This is a timely book. It addresses the challenges of a fractious and fractured Europe. The first word of the title means ‘truth’ in Russian, and the author’s point is that we have collectively lost sight of that essential commodity.
Rory MacLean, whose previous books include Stalin’s Nose, Under the Dragon and Falling for Icarus, retraces in reverse a journey he made 30 years ago. Starting in Moscow this time and ending in London, his aim is ‘to understand what had gone wrong’ since the heady optimism following the fall of both the Soviet Union and the Berlin Wall: ‘I wanted to learn how refugees, the dispossessed and cyberhackers had been used by nationalists.’
After sketching the 20th-century history of each region with a sure hand, MacLean proceeds with a series of vignettes. He visits ‘Russia’s military Disneyland’, a glitzy weapons bazaar where balaclava-wearing dancers in SAS uniforms perform a robot ballet. In Estonia he travels to one of that tiny country’s 1,500 islands and learns about the Forest Brothers, wartime partisans who harried occupation forces. In Transnistria, a banana-shaped breakaway republic of a breakaway republic of the former Soviet Union, he reveals the horrors of illegally traded weapons-grade uranium-235.

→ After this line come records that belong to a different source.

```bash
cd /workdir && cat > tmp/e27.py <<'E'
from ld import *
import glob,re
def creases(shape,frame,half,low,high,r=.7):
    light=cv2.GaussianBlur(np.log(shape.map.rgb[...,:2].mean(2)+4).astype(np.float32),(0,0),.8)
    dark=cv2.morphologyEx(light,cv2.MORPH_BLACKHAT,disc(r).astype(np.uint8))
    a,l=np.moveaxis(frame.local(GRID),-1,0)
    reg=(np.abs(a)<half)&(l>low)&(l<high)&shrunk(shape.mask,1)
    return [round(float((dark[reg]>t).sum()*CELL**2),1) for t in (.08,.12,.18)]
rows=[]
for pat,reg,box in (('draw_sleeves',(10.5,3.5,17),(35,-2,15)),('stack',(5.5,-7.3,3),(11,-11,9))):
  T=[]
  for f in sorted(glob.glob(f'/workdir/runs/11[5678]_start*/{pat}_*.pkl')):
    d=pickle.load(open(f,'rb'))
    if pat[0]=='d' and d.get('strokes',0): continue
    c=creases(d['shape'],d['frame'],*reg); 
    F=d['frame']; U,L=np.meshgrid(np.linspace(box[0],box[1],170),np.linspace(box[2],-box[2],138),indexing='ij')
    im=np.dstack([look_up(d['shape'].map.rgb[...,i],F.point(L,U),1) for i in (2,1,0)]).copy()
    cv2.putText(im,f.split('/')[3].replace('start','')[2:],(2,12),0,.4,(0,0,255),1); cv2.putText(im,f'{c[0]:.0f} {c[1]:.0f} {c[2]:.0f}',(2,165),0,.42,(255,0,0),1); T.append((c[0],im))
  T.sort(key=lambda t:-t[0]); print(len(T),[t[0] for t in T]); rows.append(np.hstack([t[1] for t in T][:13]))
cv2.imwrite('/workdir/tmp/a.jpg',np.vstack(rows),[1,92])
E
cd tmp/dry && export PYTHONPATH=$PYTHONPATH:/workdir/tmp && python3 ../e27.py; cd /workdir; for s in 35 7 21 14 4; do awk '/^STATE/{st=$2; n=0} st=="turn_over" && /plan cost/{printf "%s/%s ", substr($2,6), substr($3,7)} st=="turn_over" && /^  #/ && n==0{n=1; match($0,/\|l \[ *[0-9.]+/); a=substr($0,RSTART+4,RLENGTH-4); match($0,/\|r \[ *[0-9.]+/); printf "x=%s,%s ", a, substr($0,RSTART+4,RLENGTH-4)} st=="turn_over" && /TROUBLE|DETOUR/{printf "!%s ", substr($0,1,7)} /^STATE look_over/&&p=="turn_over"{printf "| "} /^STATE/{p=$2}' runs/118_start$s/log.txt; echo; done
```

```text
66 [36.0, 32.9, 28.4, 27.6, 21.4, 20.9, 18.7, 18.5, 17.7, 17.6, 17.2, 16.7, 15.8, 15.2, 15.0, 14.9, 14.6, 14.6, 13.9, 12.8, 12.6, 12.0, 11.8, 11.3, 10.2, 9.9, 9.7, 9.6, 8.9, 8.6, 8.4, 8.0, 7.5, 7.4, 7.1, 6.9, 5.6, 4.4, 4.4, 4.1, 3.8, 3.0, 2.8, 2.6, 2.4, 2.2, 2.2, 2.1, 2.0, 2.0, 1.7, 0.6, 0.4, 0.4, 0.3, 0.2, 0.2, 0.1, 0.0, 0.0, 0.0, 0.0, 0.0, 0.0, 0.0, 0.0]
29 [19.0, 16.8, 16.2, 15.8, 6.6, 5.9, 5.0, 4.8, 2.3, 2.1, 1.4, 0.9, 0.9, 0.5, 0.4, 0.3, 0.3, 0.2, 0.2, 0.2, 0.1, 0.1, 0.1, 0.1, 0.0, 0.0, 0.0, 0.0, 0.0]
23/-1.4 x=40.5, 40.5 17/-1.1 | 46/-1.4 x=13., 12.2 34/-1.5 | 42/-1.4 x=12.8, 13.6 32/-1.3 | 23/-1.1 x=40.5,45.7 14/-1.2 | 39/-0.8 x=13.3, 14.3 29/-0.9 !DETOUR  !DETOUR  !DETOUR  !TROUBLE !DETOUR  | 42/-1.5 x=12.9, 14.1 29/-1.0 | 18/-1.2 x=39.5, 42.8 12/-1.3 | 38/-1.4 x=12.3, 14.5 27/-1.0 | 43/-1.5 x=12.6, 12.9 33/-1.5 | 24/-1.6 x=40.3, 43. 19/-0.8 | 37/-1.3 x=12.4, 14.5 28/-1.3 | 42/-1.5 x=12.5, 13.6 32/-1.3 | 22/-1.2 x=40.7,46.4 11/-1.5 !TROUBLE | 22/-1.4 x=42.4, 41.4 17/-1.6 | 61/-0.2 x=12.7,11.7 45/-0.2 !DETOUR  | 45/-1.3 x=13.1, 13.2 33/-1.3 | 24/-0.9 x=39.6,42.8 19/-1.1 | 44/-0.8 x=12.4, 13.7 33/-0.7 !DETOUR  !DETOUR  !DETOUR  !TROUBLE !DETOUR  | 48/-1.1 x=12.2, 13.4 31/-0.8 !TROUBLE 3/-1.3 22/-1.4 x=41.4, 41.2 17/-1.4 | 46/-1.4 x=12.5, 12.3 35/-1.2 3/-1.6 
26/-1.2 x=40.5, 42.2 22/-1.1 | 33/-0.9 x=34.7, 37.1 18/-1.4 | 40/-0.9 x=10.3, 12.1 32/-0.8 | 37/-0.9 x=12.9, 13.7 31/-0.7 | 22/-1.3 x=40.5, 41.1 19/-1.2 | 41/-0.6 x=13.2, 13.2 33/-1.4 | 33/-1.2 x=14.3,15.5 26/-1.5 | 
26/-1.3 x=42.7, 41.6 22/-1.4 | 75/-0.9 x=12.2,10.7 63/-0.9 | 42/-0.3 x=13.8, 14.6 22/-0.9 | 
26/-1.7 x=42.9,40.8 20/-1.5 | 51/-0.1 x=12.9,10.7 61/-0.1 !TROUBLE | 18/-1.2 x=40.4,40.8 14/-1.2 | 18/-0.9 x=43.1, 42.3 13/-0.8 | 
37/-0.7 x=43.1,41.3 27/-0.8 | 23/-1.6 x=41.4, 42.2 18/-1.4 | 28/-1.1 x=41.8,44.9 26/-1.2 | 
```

The author is a fine sleuth. Driving south out of the Carpathians onto the Great Hungarian Plain he manages to find the man who welcomed him to his home on his earlier journey a generation past, and they glug Crimean champagne set aside for Maclean’s return. In this way the author lets people describe in their own words what has happened as new ‘demigods’ — usually more draconian than the previous incumbents — took over the reins of government. One hears again the refrain that at least everyone had work under the communist regime, and that ‘migrants steal jobs’.